The new Ukrainian authorities began to assert that this deal is a political “bribe” to Yanukovych, and threatened not to return the money. The Ministry of Finance of Ukraine consistently paid interest on bonds (just had to pay up to $150 million) until mid-2015.

Last autumn, the situation has deteriorated. Kiev with the support of the US government and the IMF failed to reach an agreement with the club of private creditors to write off 20% of debts owed to them (20 billion) and extension of loan payments from 2020 to 2027.

To some extent it could be called a victory for Kiev, because it was an important condition for the continuation of financial assistance to Ukraine from the IMF. Recall that in March 2015, the Fund has decided to allocate Square $17.5 billion within 5 years. The first tranche ($5.5 billion) was transferred in March, and the second ($1.7 billion) in August last year.

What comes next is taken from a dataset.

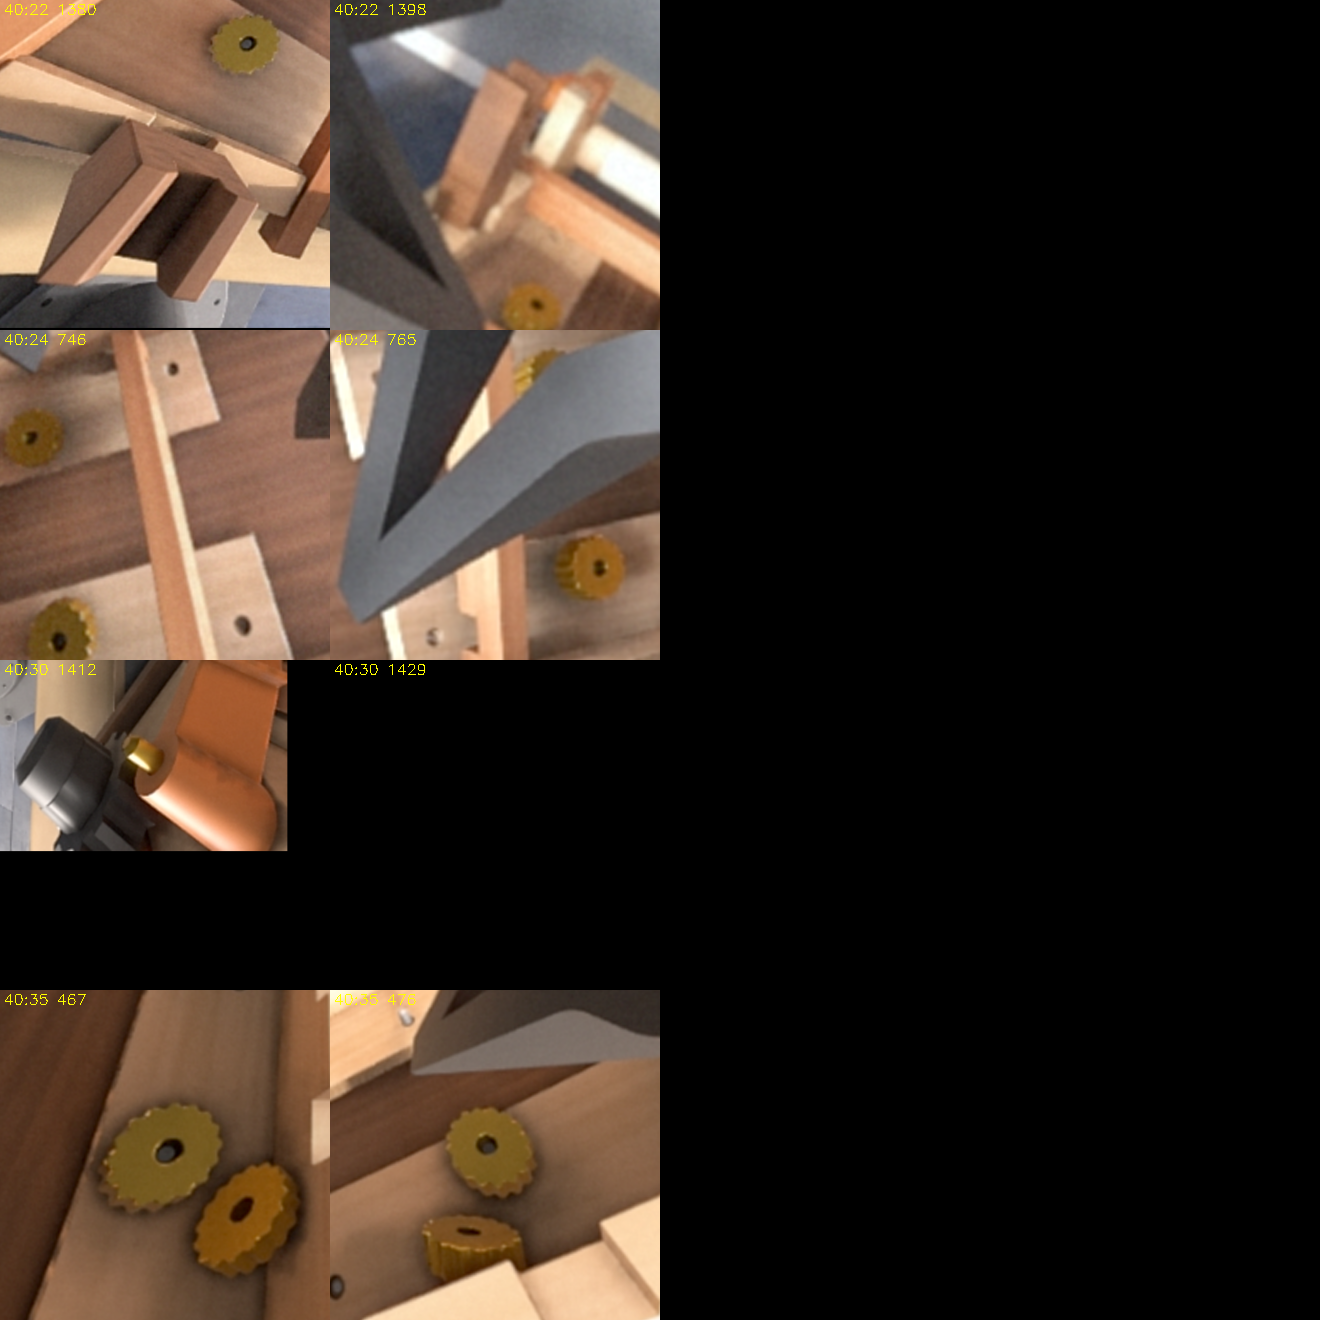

But the issue with Russia froze again. Kiev offered Moscow to join the club of private creditors to write off at least 20% of the debt ($600 million). Of course, Moscow has refused, insisting that sovereign loans are not written off. We proposed another option — to stretch the debt repayment for 3 years (from 2016 until 2018), and without the repayment of additional interest. But Kiev stood in the position and stated that it will not pay anything.

Our Finance Ministry had to file a lawsuit in London’s High court. In it, Moscow decided to punish the Ukrainians in full. In the lawsuit included: the requirement of return of the debt, fines and court costs. The prospect of winning Russia, experts say, is very high. As a result, we can strebovat from Ukraine $3 billion and $4 billion the First court session scheduled for January 17, 2017.

But Kyiv continues to resist, and the IMF is actually helping him. So, on September 14, a meeting of the Board of governors of the Fund (which includes representatives of Russia) which will consider the allocation of Ukraine of the third tranche.

According to the head of the Ministry of Finance of Russia Anton Siluanov, we will vote against. Indeed, in the case of approval of the IMF tranche will break your own rules. However, to block a positive decision alone, Russia will not work — not enough votes. But I feel that Ukraine is shaking hamstring. According to Alexander Danilyuk, Kiev is ready to negotiations with Moscow on a pre-trial settlement of the dispute. A meeting on this issue could take place in Washington in October.

But, obviously, that the Ukrainian government’s right hand knows what the left is doing. At the same time, the Minister of foreign Affairs of Ukraine Pavlo Klimkin said that Kiev will file a lawsuit against Russia in the international court of justice concerning violations of the UN Convention on law of the sea. Apparently, it concerns the coastal waters of the Crimea. But in such conditions any pre-trial agreements in other areas, however.

Although in recent years, actively rumors that Moscow will write off part of the Ukrainian debt, although we are talking about 20%, of course, is not. However, as stated by the press Secretary of Vladimir Putin Dmitry Peskov: “the Kremlin’s Position has not changed. We are talking about sovereign debt, confirmed the sovereign debt of Ukraine, which is subject to return”.